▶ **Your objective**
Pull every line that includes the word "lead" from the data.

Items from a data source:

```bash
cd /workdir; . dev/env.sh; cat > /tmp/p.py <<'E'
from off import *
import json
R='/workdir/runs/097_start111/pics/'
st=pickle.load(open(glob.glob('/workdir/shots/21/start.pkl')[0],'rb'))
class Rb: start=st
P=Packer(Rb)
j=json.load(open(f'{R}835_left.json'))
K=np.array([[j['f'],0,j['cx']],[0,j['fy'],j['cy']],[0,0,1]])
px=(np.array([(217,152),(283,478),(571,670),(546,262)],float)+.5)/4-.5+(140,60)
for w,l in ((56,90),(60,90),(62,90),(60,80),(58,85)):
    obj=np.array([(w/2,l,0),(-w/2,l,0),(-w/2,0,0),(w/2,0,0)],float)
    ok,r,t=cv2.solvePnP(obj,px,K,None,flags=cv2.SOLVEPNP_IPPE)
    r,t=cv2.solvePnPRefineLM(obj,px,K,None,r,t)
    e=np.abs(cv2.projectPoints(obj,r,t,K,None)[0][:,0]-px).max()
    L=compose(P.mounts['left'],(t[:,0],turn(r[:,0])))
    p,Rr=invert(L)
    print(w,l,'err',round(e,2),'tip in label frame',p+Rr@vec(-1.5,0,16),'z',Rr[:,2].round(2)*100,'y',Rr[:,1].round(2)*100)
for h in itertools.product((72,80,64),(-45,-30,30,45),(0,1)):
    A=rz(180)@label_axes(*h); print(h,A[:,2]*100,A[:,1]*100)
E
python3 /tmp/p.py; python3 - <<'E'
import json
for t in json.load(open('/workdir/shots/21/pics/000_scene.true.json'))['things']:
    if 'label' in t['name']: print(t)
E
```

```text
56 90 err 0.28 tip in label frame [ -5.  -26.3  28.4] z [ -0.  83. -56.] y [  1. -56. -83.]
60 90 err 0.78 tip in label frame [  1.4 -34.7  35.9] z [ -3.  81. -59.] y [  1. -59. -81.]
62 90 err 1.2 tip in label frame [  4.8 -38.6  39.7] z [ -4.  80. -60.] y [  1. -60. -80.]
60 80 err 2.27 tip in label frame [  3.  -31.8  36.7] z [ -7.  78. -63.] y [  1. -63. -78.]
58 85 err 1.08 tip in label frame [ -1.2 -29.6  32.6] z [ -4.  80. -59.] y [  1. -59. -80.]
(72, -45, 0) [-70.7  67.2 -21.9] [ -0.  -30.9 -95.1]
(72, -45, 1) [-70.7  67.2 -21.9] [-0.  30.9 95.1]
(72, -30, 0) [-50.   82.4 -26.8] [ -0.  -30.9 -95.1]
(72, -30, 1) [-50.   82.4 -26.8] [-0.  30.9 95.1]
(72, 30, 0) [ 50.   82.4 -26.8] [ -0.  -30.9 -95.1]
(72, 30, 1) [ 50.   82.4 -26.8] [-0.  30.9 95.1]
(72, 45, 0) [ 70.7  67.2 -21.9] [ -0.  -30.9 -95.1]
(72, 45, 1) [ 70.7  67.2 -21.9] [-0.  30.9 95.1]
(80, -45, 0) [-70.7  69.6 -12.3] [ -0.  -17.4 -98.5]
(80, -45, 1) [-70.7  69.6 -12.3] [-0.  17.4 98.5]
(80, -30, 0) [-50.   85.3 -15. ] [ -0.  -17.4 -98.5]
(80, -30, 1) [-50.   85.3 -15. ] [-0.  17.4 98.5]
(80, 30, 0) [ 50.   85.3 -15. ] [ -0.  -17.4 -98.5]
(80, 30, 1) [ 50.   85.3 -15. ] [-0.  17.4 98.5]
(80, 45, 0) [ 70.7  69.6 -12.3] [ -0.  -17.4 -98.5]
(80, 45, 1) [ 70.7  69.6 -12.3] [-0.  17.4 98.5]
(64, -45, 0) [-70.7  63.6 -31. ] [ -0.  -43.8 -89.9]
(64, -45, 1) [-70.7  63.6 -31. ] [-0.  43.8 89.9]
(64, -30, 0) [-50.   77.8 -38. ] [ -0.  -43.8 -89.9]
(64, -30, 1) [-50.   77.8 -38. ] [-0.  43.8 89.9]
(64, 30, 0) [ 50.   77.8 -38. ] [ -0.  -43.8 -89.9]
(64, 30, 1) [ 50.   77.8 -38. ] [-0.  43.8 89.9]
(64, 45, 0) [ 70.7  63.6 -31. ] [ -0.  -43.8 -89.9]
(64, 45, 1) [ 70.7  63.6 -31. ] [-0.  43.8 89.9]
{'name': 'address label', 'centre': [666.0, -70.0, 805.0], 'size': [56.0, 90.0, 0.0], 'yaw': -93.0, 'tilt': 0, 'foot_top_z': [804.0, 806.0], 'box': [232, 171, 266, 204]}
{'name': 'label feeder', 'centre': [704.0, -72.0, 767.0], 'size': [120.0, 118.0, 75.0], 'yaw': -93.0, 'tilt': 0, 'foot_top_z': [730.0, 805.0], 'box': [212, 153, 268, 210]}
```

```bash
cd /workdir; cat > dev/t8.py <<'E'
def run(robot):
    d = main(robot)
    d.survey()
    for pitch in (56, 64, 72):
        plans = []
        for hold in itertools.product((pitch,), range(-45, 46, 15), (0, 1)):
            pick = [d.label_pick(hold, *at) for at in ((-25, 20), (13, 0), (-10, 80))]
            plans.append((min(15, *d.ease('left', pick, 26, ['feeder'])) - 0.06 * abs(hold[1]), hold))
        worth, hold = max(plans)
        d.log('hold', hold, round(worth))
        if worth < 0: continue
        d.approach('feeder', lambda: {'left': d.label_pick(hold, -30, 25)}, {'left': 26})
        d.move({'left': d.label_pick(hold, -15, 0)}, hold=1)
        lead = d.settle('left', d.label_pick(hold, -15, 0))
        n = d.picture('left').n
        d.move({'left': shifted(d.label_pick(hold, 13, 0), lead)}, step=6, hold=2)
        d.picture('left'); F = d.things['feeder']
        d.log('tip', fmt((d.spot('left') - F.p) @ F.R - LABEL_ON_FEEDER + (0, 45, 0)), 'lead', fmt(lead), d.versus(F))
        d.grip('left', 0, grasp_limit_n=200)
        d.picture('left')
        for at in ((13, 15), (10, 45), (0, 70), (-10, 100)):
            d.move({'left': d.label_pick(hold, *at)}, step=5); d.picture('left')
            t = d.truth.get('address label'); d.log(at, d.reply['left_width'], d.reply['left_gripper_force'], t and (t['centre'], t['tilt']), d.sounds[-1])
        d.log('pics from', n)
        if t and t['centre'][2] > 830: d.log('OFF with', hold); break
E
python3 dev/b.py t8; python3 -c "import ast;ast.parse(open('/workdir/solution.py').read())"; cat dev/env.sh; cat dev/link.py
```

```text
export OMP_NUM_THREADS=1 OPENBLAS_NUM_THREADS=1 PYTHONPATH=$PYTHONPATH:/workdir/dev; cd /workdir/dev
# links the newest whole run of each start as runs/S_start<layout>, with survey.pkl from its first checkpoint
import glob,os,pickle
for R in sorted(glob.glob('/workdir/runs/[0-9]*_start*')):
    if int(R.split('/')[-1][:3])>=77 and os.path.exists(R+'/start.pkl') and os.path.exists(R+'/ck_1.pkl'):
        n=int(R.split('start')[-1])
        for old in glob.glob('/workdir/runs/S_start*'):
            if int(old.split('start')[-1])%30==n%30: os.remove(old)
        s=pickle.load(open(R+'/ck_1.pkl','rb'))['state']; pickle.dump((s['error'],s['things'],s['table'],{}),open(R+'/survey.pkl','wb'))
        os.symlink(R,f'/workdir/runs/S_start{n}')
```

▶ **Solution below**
        lead = d.settle('left', d.label_pick(hold, -15, 0))
        d.move({'left': shifted(d.label_pick(hold, 13, 0), lead)}, step=6, hold=2)
        d.log('tip', fmt((d.spot('left') - F.p) @ F.R - LABEL_ON_FEEDER + (0, 45, 0)), 'lead', fmt(lead), d.versus(F))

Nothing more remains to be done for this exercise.